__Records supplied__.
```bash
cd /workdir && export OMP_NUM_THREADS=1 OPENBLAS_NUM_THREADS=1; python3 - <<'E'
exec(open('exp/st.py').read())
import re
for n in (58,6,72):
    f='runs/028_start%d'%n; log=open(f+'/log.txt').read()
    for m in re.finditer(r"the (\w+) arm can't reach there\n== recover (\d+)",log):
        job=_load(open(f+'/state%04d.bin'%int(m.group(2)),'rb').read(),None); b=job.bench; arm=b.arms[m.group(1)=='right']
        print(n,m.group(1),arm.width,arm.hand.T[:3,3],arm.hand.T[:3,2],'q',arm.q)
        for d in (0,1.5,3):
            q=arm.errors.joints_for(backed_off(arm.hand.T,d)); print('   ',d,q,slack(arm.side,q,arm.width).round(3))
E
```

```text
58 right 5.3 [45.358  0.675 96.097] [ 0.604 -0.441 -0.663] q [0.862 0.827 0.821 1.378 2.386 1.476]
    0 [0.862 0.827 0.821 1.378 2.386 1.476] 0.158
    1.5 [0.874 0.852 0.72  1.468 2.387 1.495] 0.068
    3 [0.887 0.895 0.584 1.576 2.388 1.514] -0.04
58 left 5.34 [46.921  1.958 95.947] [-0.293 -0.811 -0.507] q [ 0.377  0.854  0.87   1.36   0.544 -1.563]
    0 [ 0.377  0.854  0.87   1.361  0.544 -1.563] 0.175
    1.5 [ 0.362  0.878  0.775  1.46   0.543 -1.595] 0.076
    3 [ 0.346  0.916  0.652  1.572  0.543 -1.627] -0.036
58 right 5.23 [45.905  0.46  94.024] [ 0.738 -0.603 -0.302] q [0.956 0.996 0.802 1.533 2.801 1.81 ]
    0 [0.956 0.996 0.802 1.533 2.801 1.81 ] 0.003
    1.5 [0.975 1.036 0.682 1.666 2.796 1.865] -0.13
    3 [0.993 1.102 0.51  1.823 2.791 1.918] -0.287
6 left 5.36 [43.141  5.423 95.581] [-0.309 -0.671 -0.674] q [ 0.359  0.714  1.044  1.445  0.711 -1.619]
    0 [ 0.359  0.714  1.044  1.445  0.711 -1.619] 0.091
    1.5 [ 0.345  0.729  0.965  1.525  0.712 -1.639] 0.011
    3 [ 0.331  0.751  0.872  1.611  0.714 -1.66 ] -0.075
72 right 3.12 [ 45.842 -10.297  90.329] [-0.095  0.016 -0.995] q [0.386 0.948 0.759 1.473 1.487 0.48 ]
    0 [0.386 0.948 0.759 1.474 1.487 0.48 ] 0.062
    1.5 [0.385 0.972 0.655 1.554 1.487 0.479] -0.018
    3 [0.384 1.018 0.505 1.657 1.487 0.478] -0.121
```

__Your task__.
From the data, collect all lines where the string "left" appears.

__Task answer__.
58 left 5.34 [46.921  1.958 95.947] [-0.293 -0.811 -0.507] q [ 0.377  0.854  0.87   1.36   0.544 -1.563]
6 left 5.36 [43.141  5.423 95.581] [-0.309 -0.671 -0.674] q [ 0.359  0.714  1.044  1.445  0.711 -1.619]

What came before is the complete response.